Before the case, both the student and the teacher write statements describing the infraction. The first thing that the Honor Board does the day of the hearing is to read the statements, looking to see if anything must be clarified, Bagrodia said. The teacher is then called before the Board and gives a report of what transpired.
The teacher is then excused, and the student and his or her dean are called before the Board.
Bagrodia believes that the student’s perspective is crucial to understanding exactly what happened. At this point, many students admit to the infraction, and the Board works to help them understand and make up for their mistake.
“For something like plagiarism, you will be kicked out [of college],” he said. “You don’t get an Honor Board.”
In 2009, the Chronicle printed a first-person account of a student going before the Board. He described the member of the Board “grilling” him for 10 minutes and how the Board’s recommendation commented on his agreeableness.
“I read the statement, which said that I seemed embarrassed and that I understood the impact of my actions on a small scale, but that I was too compliant, that I went along with everything they said,” he wrote. “Was I supposed to argue with them, to stand up for myself? I simply agreed with their assessment of the infraction. Why was that a problem?”
After the student is finished with his or her description of the incident, he or she is excused and the student’s dean is asked whether the student has previously committed an Honor Board infraction.
“If there [has been], this obviously makes our lives slightly more difficult,” he said. “With a prior offense, there are magnified consequences because of the pattern that is continuing without showing any break.”
Once the student, the teacher and the student’s dean have all spoken, the Board begins the process of determining what they will recommend in terms of punishment. The framework for the punishments, beginning with least severe, is revocation of grade-level privileges, detention, in-house detention, in-house suspension, suspension and expulsion. However, Bagrodia said that the Board rarely bases its recommendations solely on this framework, as the Board exists to help the student, and merely punishing him or her does not accomplish this.

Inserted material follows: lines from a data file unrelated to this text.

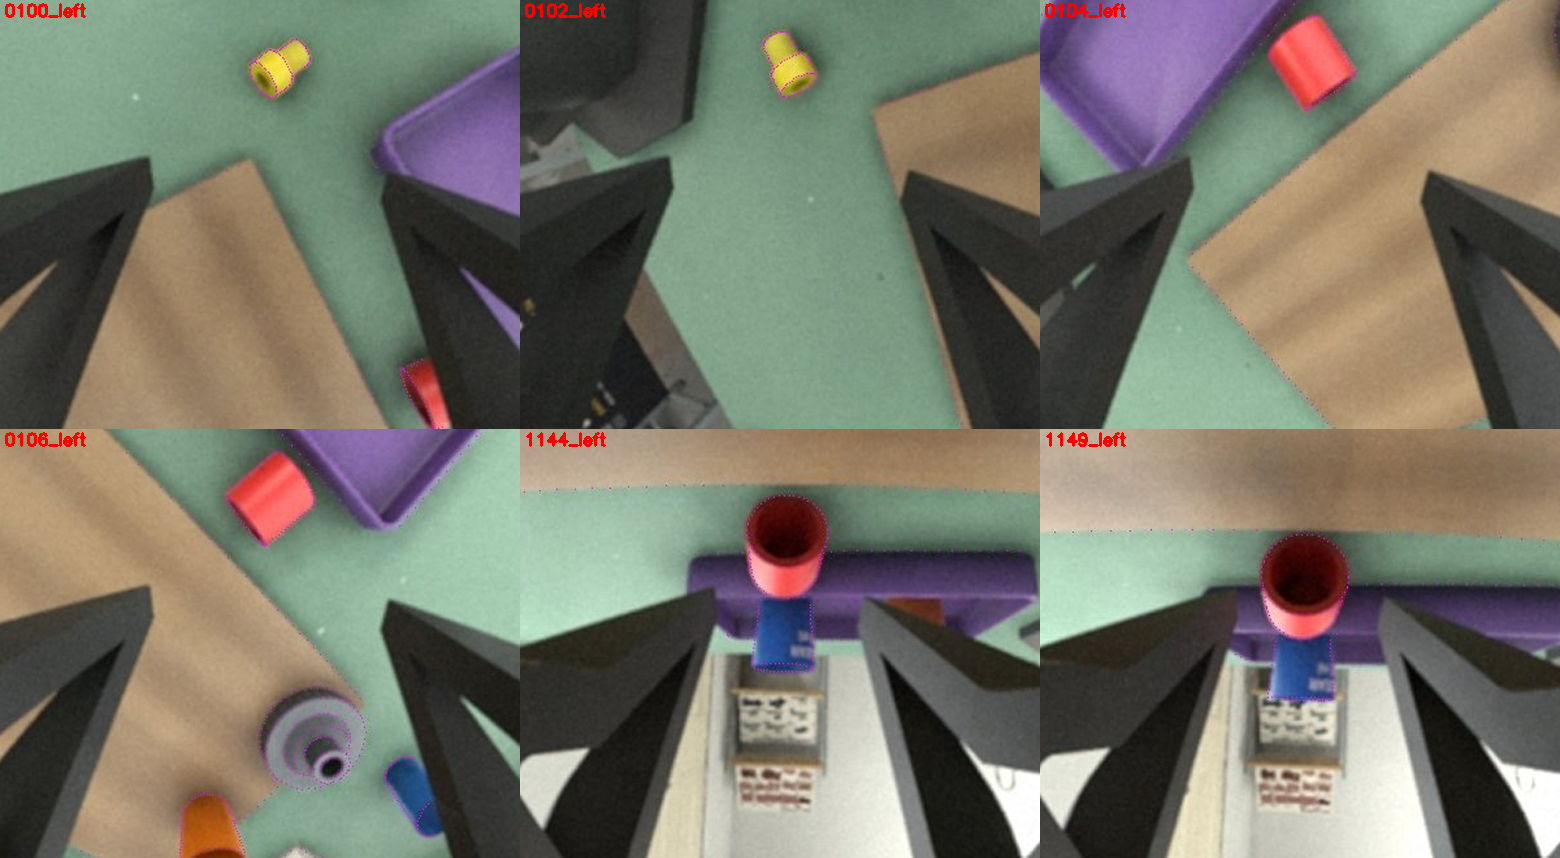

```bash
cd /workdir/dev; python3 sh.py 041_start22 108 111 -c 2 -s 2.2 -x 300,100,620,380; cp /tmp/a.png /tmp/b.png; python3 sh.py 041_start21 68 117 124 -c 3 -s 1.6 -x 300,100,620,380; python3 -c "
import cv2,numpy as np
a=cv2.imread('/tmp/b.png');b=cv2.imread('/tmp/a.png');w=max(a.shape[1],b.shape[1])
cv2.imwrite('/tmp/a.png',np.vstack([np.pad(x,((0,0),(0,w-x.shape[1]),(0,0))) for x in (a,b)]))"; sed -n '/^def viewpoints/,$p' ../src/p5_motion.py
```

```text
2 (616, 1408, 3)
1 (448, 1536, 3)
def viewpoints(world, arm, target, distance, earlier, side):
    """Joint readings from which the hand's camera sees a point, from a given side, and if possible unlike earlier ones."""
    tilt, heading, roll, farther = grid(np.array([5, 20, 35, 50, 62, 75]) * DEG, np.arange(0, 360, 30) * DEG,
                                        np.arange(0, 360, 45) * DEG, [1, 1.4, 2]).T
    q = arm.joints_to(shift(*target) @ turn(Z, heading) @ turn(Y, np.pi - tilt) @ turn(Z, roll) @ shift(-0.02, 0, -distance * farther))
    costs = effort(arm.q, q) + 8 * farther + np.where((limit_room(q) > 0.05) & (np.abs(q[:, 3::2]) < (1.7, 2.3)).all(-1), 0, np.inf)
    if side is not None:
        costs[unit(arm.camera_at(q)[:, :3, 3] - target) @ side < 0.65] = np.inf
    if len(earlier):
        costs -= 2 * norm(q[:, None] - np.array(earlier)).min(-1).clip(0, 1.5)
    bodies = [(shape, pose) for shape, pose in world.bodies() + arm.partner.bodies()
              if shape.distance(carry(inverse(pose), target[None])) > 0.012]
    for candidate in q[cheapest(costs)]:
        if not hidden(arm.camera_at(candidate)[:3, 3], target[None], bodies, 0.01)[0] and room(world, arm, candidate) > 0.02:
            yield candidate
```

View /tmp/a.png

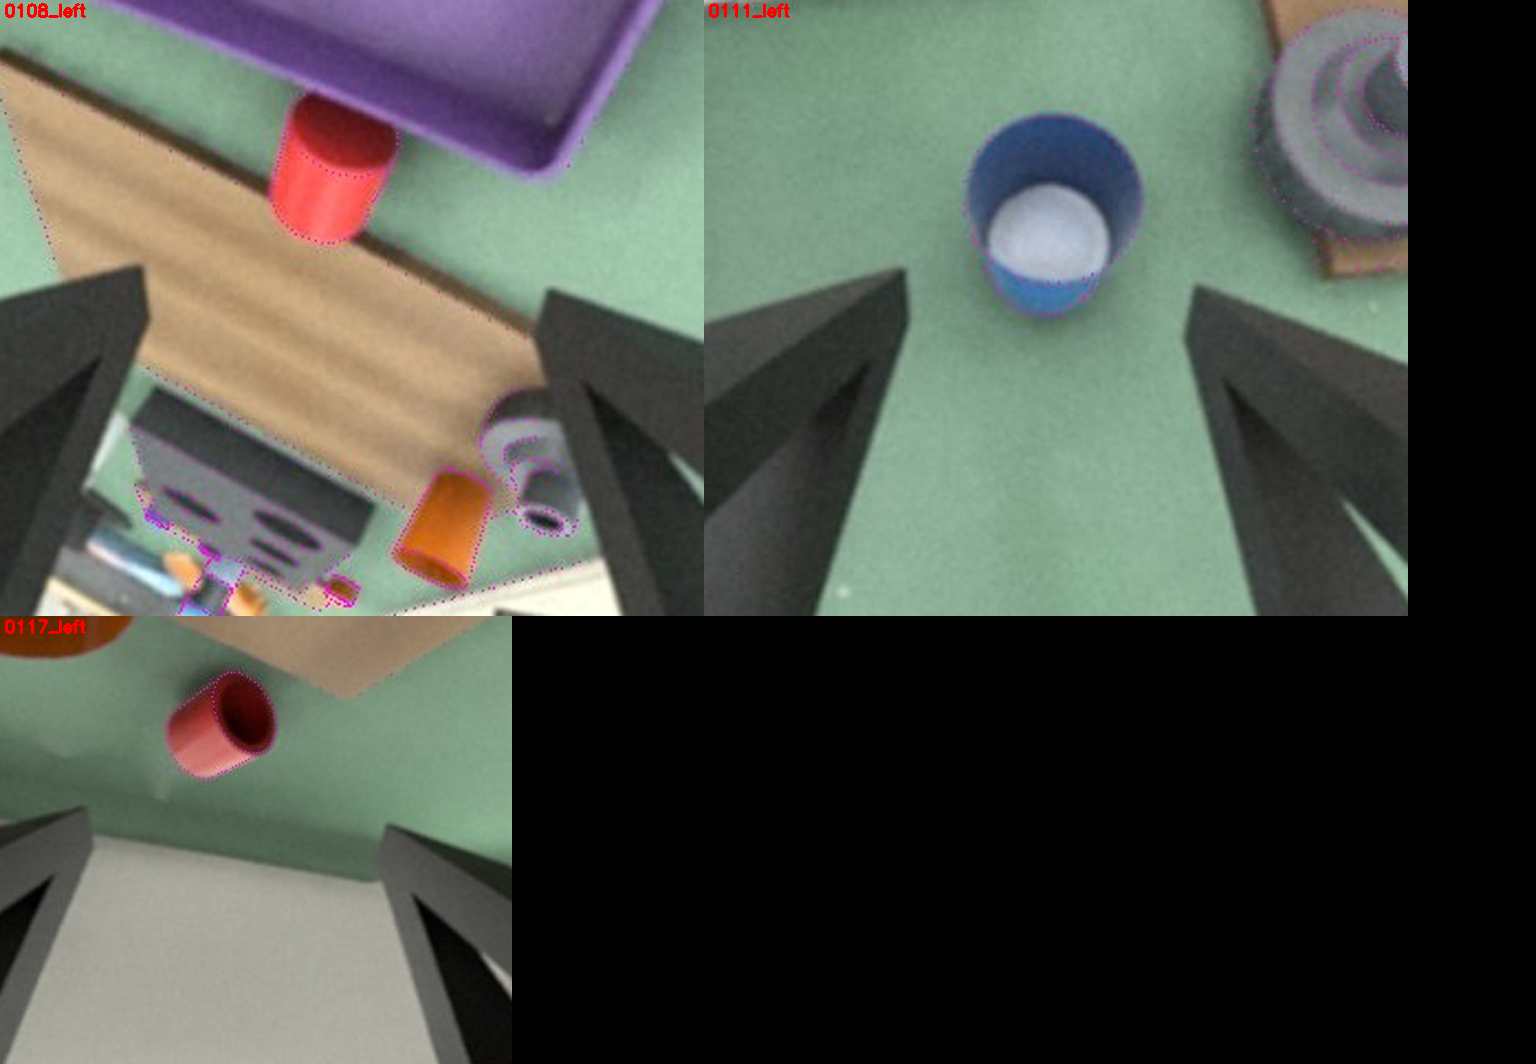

“We look at each case and figure out what is best for that specific student,” Levin said. “The point behind a detention or suspension is never just to punish a student. With an in-house detention, it is honestly to give the student an opportunity to sit down for one full day at school and get all of their work done, because we noticed that this kid was behind on his work.”
Only punishments equal to and higher than a suspension are reported by the school to colleges, Young said.
After discussing the potential recommendation, a vote is taken. If the vote is close, the Board discusses the recommendation further.
When the recommendation is determined, a prefect drafts a letter to Head of Upper School Harry Salamandra. He can either approve the recommendation, alter it or completely reject it, but Bagrodia said that “nine times out of ten” he approves it.
After Salamandra’s final decision, Levin said that the student is called into his or her dean’s office and told what the Board’s recommendation and Salamandra’s decision are.
The recommendation is then sent back to the Prefect Council, where it is anonymized and sent to the student body and to faculty. In these recommendations, the Prefect Council gives a synopsis of the incident and described how the student behaved before the Board, what the violation of the Honor Code was and what the Honor Board recommended as punishments.
A few weeks after the case is heard, one or two Prefects and a Head Prefect meet with the student to check up on how he or she is doing.
“In all of the follow up meetings I’ve been in, people have found the process very helpful,” Levin said.